Âgé de 65 ans, ce personnage au visage impassible et aux cheveux blancs dirige la plus grande ville d'Europe (avec plus de 13 millions d'habitants) depuis près de 13 ans. Il est le pur produit de l'élite technocratique qui soutient le président Poutine. Depuis un an et demi, sa principale mission est de maintenir Moscou à flot et ses habitants sereins, même en pleine tempête, malgré les sanctions économiques, la mobilisation militaire, la répression de l'opposition et les attaques de drones ukrainiens de plus en plus fréquentes.
Sa réélection dimanche était attendue, aucun débat ni adversaire n'ayant été autorisés dans cette métropole qui fut longtemps un bastion de l'opposition à Vladimir Poutine. Lorsque le président russe a ordonné la mobilisation de centaines de milliers de Russes pour combattre en Ukraine, provoquant un exode vers l'étranger, c'est le maire de Moscou qui a rassuré les Moscovites, un mois plus tard, en leur annonçant que pour eux, c'était déjà fini.
Avec le même calme, il minimise le danger des drones qui atteignent de plus en plus souvent Moscou, ne provoquant jusqu'ici que des dégâts mineurs. Il évite également soigneusement de commenter l'offensive en Ukraine et ses conséquences, préférant parler en termes généraux des efforts faits pour minimiser son impact sur la vie de ses administrés. « Malgré un grand nombre de difficultés, de problèmes et de crises que nous traversons dans le pays, nous progressons, nous surmontons ces problèmes et nous devenons plus forts », a-t-il affirmé lors d'un forum municipal en août.
Selon la politologue Tatiana Stanovaïa, la capacité de Sergueï Sobianine à garder le contrôle sur cette ville de 13 millions d'habitants, centre d'influence où sont concentrées les élites et les principales branches du pouvoir russe, revêt une importance cruciale pour Vladimir Poutine. « Pour maintenir le contrôle, il faut être très prudent avec les Moscovites.
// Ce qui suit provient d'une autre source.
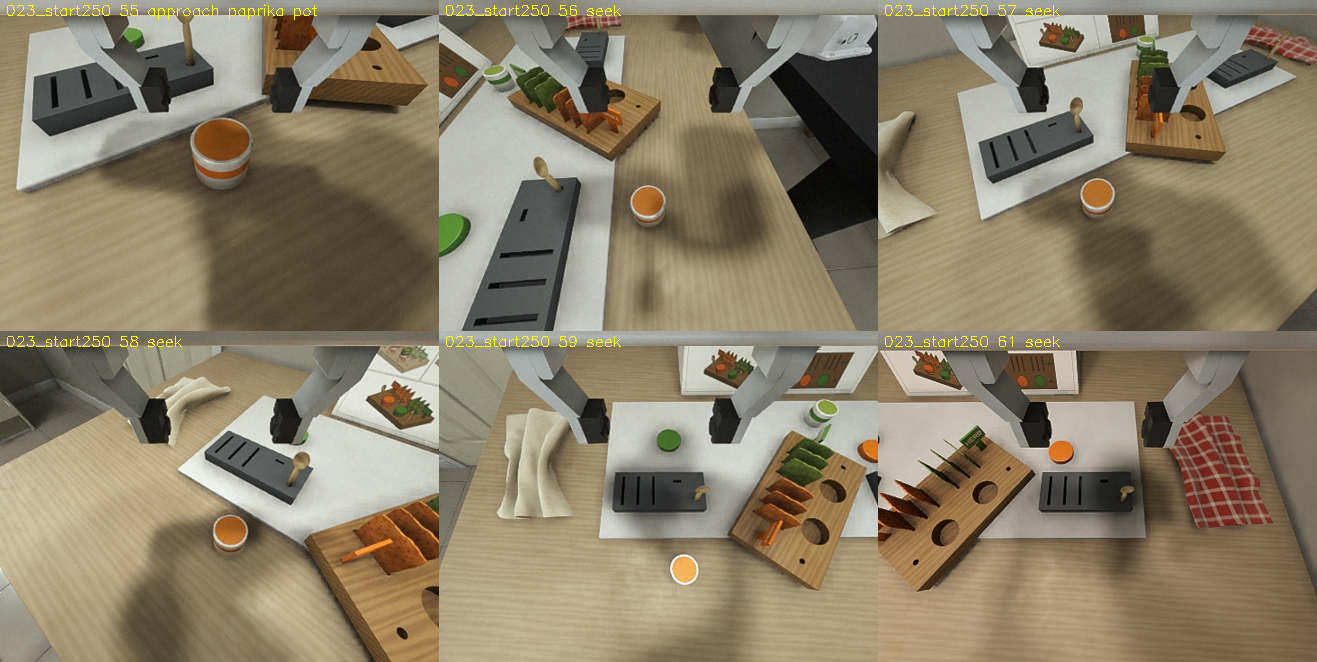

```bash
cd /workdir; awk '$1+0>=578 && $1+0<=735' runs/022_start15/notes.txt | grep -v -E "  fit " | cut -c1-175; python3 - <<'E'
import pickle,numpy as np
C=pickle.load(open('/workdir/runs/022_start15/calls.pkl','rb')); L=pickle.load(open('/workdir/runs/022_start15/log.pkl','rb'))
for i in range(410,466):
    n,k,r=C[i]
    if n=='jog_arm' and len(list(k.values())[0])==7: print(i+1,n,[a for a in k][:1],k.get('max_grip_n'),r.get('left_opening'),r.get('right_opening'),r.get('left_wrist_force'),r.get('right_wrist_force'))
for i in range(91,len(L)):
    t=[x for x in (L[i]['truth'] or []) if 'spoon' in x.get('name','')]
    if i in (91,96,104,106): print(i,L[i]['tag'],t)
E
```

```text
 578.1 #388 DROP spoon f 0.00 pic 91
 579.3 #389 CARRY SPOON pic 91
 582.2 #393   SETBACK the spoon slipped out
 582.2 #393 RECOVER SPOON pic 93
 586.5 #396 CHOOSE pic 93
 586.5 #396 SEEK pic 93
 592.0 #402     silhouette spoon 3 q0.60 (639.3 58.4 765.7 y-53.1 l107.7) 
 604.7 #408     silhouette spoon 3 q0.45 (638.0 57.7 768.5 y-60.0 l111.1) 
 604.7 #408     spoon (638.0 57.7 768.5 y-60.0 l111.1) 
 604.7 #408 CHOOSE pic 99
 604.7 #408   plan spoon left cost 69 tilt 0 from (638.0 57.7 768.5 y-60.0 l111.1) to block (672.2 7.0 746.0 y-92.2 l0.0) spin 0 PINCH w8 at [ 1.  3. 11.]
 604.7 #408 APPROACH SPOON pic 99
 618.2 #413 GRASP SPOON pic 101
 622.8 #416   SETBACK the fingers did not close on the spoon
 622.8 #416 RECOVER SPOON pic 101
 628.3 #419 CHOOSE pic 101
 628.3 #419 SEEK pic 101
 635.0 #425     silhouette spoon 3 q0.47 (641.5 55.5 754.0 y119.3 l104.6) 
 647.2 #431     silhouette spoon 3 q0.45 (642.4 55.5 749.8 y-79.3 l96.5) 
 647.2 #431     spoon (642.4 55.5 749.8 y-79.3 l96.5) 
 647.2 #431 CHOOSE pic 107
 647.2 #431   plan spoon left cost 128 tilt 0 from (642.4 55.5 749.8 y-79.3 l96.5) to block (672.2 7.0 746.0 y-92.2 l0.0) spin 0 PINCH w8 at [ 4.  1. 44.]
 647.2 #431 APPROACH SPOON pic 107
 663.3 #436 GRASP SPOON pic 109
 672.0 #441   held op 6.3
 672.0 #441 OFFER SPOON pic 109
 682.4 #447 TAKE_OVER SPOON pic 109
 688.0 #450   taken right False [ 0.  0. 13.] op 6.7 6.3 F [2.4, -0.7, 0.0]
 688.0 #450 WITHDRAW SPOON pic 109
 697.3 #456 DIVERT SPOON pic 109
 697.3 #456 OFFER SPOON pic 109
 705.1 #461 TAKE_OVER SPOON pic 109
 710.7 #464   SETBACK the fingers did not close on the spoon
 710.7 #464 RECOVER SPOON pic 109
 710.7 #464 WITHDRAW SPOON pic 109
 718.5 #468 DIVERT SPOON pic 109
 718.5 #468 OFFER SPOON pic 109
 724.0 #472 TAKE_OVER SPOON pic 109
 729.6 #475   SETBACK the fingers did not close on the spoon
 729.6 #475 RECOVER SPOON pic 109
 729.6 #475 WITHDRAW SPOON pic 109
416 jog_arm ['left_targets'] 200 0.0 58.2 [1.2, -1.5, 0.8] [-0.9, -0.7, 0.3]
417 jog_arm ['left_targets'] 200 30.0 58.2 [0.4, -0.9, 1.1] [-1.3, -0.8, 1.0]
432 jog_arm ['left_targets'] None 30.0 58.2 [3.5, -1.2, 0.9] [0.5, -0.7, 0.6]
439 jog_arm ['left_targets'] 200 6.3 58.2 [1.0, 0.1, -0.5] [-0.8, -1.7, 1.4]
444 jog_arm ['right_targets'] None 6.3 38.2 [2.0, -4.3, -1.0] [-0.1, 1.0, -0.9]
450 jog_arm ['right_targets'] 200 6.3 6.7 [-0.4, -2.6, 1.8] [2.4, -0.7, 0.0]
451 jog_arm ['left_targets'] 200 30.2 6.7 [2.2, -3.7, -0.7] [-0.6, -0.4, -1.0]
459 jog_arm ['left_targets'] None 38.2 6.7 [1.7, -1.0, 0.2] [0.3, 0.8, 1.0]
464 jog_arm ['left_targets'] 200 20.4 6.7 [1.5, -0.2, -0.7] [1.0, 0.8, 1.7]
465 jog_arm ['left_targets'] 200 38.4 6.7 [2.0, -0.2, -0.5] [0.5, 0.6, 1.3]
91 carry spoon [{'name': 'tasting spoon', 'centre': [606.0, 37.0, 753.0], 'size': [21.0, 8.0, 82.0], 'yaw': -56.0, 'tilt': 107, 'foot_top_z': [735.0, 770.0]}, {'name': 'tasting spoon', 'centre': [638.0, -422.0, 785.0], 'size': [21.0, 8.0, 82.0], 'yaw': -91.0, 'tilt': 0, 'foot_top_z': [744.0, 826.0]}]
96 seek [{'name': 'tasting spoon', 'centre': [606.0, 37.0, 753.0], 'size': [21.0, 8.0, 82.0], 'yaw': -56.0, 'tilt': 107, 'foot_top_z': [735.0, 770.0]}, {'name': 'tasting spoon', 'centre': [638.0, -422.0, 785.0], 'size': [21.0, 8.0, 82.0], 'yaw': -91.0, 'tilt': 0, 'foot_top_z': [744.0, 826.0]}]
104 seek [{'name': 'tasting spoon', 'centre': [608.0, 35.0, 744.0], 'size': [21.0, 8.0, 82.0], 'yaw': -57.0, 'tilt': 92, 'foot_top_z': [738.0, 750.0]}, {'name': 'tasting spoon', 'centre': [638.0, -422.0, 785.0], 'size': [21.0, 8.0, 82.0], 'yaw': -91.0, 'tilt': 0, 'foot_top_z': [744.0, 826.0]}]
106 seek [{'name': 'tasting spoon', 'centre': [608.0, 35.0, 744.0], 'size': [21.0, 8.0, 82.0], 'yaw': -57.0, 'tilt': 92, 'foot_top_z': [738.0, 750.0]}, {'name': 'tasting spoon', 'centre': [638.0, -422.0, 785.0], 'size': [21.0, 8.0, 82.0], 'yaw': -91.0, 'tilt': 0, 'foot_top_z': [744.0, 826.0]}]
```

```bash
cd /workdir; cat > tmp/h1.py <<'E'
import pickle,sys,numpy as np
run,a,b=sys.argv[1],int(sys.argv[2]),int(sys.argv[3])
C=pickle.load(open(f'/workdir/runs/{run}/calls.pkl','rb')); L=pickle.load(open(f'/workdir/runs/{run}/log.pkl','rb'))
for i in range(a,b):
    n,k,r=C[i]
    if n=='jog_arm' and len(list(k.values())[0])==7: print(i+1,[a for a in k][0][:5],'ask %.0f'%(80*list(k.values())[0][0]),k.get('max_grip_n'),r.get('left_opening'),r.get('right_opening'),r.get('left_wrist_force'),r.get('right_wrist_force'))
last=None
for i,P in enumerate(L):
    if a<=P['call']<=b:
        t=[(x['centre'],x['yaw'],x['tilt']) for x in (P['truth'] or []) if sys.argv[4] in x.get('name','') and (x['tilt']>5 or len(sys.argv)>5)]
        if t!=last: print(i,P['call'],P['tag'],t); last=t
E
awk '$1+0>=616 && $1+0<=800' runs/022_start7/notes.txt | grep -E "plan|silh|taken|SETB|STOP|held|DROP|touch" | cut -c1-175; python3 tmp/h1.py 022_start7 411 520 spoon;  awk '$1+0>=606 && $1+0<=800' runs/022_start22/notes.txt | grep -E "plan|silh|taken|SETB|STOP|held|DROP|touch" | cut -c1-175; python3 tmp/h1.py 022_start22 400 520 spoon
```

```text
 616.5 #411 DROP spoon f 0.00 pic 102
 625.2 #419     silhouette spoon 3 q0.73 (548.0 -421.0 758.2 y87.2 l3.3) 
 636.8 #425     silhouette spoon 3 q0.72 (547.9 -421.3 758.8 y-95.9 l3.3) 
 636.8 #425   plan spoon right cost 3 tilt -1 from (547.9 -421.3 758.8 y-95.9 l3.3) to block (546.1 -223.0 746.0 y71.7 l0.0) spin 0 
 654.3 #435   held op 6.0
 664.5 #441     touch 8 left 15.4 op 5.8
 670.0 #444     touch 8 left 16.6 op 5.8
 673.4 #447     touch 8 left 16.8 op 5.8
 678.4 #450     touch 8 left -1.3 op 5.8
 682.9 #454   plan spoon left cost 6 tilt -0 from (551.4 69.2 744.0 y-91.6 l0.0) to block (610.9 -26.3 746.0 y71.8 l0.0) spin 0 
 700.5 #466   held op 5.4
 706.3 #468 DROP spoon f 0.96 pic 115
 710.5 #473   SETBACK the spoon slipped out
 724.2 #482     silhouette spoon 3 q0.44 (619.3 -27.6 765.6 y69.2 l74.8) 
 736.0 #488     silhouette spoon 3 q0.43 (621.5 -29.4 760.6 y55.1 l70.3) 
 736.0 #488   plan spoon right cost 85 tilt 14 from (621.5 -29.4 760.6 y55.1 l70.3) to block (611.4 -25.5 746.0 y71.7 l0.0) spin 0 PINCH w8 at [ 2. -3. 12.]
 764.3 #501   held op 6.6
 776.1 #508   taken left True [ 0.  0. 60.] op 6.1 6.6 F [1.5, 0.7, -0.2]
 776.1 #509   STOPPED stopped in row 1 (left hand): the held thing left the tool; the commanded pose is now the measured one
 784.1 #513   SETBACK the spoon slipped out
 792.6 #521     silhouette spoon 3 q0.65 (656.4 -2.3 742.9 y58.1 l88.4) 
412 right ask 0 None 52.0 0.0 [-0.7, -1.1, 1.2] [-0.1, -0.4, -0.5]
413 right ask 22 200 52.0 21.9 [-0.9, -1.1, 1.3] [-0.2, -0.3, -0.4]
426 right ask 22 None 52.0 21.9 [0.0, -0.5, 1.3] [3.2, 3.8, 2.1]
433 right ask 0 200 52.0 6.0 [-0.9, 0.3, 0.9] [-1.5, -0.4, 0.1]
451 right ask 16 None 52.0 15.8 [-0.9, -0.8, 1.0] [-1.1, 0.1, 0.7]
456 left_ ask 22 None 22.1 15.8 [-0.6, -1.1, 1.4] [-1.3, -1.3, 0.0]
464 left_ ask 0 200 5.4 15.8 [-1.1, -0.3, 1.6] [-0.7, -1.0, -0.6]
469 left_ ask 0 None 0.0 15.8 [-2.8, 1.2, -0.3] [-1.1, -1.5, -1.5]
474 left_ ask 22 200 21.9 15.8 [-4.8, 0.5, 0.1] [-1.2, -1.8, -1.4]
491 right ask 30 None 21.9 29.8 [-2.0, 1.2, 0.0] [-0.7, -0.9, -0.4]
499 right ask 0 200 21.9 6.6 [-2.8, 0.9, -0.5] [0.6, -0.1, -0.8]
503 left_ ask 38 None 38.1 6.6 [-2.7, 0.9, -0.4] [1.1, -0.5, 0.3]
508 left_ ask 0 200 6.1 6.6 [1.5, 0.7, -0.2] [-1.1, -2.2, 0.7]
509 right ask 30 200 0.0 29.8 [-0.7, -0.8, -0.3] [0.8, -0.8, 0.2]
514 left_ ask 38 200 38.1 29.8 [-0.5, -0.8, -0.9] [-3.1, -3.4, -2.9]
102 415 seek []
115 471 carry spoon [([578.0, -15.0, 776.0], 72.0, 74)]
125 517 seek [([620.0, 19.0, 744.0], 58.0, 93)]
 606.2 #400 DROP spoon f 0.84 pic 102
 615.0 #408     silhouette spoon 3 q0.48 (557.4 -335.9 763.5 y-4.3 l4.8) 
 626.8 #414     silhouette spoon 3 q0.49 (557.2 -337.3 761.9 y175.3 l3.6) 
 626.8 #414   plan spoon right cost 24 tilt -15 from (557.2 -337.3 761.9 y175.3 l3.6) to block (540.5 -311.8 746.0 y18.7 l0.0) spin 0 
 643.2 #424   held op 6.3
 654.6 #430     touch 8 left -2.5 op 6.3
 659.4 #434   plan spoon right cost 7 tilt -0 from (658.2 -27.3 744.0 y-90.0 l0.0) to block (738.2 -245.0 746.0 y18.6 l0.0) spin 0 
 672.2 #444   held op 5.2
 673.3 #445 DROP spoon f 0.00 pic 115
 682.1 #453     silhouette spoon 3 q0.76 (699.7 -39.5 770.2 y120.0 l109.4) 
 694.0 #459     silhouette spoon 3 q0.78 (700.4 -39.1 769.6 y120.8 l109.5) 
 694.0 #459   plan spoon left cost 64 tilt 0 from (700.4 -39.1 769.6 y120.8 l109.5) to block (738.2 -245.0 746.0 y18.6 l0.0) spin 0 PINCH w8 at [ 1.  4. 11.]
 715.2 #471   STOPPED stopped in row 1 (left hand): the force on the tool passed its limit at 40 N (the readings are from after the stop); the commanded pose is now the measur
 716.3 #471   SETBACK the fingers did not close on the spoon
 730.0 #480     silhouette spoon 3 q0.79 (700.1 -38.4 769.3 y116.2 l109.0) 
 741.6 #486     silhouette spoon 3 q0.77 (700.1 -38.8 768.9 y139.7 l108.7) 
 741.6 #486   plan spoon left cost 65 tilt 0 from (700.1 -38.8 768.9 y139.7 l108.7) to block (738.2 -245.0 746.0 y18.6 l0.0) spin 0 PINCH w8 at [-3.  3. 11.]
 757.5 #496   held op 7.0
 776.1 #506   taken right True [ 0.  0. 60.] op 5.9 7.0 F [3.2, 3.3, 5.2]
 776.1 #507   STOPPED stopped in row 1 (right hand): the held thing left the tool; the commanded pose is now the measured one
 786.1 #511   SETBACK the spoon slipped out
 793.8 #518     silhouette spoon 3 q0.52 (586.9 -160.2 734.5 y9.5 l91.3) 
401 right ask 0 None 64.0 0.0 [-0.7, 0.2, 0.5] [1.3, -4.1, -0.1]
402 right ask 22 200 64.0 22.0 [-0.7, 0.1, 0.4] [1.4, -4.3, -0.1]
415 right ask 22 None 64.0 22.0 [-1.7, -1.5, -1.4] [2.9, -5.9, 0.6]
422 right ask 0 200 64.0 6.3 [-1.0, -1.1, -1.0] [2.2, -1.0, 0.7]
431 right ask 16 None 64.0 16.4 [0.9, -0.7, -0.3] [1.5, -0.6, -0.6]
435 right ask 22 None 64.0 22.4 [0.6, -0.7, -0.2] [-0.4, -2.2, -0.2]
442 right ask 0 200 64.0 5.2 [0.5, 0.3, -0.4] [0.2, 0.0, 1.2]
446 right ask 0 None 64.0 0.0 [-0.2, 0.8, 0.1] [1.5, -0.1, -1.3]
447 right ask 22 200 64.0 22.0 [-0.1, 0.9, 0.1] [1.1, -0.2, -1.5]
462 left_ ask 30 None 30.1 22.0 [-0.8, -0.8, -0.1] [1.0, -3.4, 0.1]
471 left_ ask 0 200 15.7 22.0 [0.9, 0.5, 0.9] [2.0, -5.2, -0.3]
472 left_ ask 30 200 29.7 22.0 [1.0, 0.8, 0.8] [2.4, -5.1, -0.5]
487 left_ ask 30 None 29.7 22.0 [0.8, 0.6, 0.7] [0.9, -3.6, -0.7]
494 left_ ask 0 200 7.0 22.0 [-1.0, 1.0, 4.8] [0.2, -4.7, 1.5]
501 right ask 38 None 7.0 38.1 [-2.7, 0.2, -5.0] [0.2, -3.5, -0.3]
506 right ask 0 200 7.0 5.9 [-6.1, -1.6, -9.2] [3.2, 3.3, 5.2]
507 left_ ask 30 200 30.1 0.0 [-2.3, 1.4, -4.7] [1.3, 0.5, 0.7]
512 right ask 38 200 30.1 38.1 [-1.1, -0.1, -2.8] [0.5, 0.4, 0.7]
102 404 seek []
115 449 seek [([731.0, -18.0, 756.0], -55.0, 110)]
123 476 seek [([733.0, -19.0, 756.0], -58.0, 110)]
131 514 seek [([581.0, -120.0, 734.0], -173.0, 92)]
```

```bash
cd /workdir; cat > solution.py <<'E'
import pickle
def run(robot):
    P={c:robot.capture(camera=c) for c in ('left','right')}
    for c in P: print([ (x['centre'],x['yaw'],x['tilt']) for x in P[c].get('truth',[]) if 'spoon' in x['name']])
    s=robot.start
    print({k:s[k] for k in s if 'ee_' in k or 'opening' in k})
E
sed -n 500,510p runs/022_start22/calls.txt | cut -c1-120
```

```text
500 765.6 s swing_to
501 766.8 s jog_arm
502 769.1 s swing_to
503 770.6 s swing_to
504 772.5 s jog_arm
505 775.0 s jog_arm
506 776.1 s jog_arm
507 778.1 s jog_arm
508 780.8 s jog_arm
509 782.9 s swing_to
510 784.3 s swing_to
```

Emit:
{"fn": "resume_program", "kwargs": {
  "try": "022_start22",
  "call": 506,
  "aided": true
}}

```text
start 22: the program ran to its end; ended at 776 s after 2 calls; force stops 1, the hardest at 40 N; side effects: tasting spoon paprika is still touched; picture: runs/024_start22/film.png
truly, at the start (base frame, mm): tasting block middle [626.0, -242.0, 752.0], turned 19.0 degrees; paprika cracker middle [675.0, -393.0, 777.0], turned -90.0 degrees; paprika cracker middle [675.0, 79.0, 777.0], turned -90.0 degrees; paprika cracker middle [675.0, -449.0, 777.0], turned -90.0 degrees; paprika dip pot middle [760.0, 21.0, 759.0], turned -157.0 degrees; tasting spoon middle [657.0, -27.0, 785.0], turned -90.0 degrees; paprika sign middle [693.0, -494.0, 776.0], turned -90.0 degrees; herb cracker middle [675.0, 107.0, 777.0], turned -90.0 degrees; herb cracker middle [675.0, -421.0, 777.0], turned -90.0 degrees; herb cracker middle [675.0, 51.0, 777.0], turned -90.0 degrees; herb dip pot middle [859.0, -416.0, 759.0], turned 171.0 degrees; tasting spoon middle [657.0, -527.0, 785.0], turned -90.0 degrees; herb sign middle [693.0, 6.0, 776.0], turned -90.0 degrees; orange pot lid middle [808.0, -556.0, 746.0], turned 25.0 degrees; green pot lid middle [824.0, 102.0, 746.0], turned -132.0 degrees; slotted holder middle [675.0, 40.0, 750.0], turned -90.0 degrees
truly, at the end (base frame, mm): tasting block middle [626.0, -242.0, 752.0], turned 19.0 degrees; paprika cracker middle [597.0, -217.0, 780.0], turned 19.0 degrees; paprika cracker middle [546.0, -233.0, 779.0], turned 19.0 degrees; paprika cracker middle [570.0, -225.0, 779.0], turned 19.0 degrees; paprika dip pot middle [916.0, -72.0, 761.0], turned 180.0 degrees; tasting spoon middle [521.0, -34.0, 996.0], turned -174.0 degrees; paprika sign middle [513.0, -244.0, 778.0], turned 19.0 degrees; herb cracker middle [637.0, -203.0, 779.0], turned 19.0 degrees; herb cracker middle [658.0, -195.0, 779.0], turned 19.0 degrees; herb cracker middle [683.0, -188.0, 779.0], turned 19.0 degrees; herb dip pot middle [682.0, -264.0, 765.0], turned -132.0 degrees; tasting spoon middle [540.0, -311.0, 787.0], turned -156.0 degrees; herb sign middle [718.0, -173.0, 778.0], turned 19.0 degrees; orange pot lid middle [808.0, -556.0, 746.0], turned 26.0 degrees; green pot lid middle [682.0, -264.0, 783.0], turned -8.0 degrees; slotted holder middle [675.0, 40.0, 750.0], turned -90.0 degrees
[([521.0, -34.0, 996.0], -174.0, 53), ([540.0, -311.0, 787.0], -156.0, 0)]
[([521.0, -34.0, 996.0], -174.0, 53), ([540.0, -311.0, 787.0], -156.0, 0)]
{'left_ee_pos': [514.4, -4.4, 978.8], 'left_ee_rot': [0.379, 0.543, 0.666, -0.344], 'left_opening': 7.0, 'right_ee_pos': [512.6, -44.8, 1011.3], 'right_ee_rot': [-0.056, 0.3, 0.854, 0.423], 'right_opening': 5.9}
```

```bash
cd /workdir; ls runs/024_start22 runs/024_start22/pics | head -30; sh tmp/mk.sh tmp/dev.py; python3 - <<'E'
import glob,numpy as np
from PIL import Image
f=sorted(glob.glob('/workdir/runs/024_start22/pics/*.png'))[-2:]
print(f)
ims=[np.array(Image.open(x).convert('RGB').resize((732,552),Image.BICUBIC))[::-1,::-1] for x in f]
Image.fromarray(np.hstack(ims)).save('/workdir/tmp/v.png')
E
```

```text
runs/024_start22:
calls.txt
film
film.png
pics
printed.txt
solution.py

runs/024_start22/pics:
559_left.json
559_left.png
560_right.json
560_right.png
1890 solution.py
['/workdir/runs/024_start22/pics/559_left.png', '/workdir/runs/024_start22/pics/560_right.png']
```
Mieux vaut ne pas les irriter », explique-t-elle.
Originaire d'un village de la région de Khanty-Manssiïsk, dans la lointaine Sibérie, Sergueï Sobianine a brièvement exercé comme ingénieur dans une usine de l'Oural avant de se lancer, dans les années 1980, dans une carrière administrative. Avant d'être élu maire de Moscou en 2010, il a dirigé la région de Tioumen, riche en pétrole, de 2001 à 2005, puis l'administration présidentielle de Vladimir Poutine de 2005 à 2008. À la différence de la plupart des membres de l'entourage du président russe, ex-agent du KGB, le maire de Moscou n'a aucun lien direct avec les puissants services spéciaux.
Il bénéficie d'une certaine autonomie politique, estime Tatiana Stanovaïa, ajoutant qu'il n'a aucune ambition politique au-delà de ses fonctions actuelles, car « ceux qui travaillent avec Poutine ne peuvent pas avoir d'ambitions politiques ». En tant que maire, Sergueï Sobianine évite les sujets politiques sensibles et se présente comme un gestionnaire efficace : fermeture des marchés criminels, projets d'infrastructures majeurs, amélioration des transports en commun, création de parcs et terrains de jeux... Ses apparitions publiques les plus fréquentes sont lors des inaugurations de stations de métro ou de cliniques municipales.